BLOUNT. – Yes ! comment vous arrangez cette chose. Vous disiez : une épée...

JOLLIVET. – Une épée pour vous...

BLOUNT. – Et une pistolet ?...

JOLLIVET. – Le pistolet pour moi, et nous nous battons à quinze pas... (Il éclate de rire.)

BLOUNT. – Mais vous moquez encore, mister Jollivet ?

JOLLIVET. – Croyez-moi, petit père, rendons-nous d’abord à Kolyvan, et nous nous battrons, quand nous aurons informé nos correspondants de l’issue de la bataille.

BLOUNT. – Yes !... Je attendrai vous là-bas.

JOLLIVET. – Si vous y arrivez avant moi !... ce dont je doute un peu !


Scène IX


Les mêmes, Nadia, le maître de police, voyageurs, un agent.


La cloche en ce moment, et tous les voyageurs accourent. Nadia sort de la maison de police, tenant son permis à la main.

L’AGENT, criant. – Les passeports, les passeports...

PREMIER VOYAGEUR. – On dit les nouvelles bien mauvaises, et le moindre retard nous perdrait !

L’agent distribue les passeports.

NADIA. – J’irai à pied jusqu’au prochain relais.

Au moment où les voyageurs vont quitter la cour, coup de trompette. Des Cosaques paraissent sur la route et ferment toute issue. Le maître de police sort de la maison, à gauche, et s’arrête sur les marches de la porte. Un des Cosaques lui remet un pli. Un roulement de tambour se fait entendre.

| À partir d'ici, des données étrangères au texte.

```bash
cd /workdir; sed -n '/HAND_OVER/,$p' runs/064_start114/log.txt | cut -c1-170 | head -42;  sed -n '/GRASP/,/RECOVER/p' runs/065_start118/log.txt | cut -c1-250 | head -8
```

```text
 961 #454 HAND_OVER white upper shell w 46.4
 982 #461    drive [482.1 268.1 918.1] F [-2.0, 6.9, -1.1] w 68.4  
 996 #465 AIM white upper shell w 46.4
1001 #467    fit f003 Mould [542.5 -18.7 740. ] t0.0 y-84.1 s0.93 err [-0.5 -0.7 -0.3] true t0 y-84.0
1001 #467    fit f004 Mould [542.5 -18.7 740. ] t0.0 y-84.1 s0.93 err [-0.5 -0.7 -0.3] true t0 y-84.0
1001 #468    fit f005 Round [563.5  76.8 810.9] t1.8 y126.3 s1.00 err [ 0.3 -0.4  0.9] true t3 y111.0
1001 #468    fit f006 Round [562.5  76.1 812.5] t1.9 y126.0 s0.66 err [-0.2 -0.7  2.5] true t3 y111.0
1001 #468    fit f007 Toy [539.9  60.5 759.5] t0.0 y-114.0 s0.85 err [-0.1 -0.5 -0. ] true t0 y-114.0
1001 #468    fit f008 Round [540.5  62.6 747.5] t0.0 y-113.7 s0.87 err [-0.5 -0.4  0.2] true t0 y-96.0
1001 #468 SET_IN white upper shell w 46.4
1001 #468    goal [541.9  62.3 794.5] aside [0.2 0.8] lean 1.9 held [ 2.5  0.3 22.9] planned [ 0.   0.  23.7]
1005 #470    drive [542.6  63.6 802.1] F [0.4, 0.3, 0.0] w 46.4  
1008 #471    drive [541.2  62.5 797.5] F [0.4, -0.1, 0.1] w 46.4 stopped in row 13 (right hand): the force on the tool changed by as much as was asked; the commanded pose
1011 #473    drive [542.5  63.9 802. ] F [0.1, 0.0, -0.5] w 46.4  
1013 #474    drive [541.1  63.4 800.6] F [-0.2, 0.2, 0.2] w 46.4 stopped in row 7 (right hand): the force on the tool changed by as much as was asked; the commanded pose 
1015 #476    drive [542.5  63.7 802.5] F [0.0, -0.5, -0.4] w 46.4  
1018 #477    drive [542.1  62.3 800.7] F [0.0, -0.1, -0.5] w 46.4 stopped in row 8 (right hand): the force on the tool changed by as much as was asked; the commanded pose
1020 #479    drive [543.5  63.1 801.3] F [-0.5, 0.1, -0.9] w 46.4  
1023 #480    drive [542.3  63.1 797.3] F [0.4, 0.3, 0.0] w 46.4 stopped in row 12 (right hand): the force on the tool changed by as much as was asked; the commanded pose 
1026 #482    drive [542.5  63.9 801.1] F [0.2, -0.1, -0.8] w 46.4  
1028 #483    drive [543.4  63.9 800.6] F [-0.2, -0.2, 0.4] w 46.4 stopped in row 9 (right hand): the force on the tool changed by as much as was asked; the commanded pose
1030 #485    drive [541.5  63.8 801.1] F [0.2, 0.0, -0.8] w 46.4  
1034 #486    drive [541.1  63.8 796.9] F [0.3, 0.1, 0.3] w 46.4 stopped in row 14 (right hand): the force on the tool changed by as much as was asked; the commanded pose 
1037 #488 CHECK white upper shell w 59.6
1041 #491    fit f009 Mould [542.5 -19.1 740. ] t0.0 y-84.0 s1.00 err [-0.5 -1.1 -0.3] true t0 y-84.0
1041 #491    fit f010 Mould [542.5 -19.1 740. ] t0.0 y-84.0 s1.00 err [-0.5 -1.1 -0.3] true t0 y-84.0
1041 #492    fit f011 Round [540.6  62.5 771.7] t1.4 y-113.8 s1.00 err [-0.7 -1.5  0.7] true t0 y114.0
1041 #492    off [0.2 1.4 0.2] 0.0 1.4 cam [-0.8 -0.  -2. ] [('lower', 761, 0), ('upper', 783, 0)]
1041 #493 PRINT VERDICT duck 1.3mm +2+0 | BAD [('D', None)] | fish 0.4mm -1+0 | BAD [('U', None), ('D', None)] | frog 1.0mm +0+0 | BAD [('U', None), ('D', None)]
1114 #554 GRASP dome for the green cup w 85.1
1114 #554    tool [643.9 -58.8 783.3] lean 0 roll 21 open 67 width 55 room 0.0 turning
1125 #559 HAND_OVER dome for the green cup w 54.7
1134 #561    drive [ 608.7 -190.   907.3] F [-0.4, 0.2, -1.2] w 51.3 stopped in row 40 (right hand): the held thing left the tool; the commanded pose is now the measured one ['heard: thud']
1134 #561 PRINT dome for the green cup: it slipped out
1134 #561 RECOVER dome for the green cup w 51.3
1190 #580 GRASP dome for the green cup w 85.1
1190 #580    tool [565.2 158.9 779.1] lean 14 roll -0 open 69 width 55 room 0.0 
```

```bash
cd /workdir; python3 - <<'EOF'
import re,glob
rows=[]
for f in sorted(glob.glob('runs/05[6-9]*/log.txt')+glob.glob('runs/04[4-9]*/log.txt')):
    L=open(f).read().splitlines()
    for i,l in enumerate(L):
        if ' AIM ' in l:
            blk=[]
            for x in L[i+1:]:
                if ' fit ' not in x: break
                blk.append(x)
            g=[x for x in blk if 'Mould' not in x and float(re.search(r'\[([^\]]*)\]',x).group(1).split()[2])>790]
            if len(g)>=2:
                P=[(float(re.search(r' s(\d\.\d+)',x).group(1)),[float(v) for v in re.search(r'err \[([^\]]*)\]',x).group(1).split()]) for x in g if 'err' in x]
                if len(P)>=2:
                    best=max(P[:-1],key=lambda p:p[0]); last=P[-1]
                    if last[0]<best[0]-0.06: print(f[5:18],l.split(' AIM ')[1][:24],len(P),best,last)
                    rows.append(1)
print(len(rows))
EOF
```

LE MAÎTRE DE POLICE. – Silence ! Écoutez tous ! (Lisant.) « Par arrêté du gouverneur de Moscou, défense à tout sujet russe, et sous quelque prétexte que ce soit, de passer la frontière. »

Cri de désappointement dans la foule.

NADIA. – Mon Dieu ! que dit-il ?

JOLLIVET, à Blount. – Cela ne nous regarde pas !...

BLOUNT. – Je passai toujours, moi.

NADIA, au maître de police. – Monsieur... monsieur... mon passeport est en règle, je puis passer, n’est-il pas vrai ?

LE MAÎTRE DE POLICE. – Vous êtes Russe... C’est impossible.

NADIA. – Monsieur... Je vais rejoindre mon père à Irkoutsk !... Il m’attend !... Chaque jour de retard, c’est un jour de douleur pour lui !... Il me sait partie !... Il peut me croire perdue, dans ce pays soulevé, au milieu de l’invasion tartare !... Laissez-moi passer, je vous en conjure !... Que peut faire au gouverneur qu’une pauvre fille comme moi se jette dans la steppe !... Si j’étais partie, il y a une heure, personne ne m’eût arrêtée !... Par pitié, monsieur, par pitié !

LE MAÎTRE DE POLICE. – Prières inutiles. L’ordre est formel. (Aux Cosaques.) Placez-vous à l’entrée de la route, et, à moins d’un permis spécial, que personne ne passe.

NADIA se traînant à ses pieds. – Monsieur !... monsieur !... Je vous en conjure, à mains jointes et à genoux, ayez pitié !... Ne nous condamnez pas, mon père et moi, à mourir désespérés et si loin l’un de l’autre !...

BLOUNT. – Oh ! j’étais très émou...

À ce moment, Strogoff sort de la maison de police.


Scène X


Les mêmes, Strogoff.


STROGOFF, allant à Nadia. – Pourquoi ces supplications et ces larmes, Nadia ?... Qu’importe que ton passeport soit valable ou non... puisque nous avons le mien qui est en règle.

NADIA, à part. – Que dit-il ?

STROGOFF, montrant son permis au maître de police. – Et personne, entendez-vous, personne n’a le droit de nous empêcher de partir !

NADIA, avec joie. – Ah !

LE MAÎTRE DE POLICE. – Votre permis ?...

STROGOFF. – Signé par le gouverneur général lui-même... Droit de passer partout, quelles que soient les circonstances, et sans que nul puisse s’y opposer !...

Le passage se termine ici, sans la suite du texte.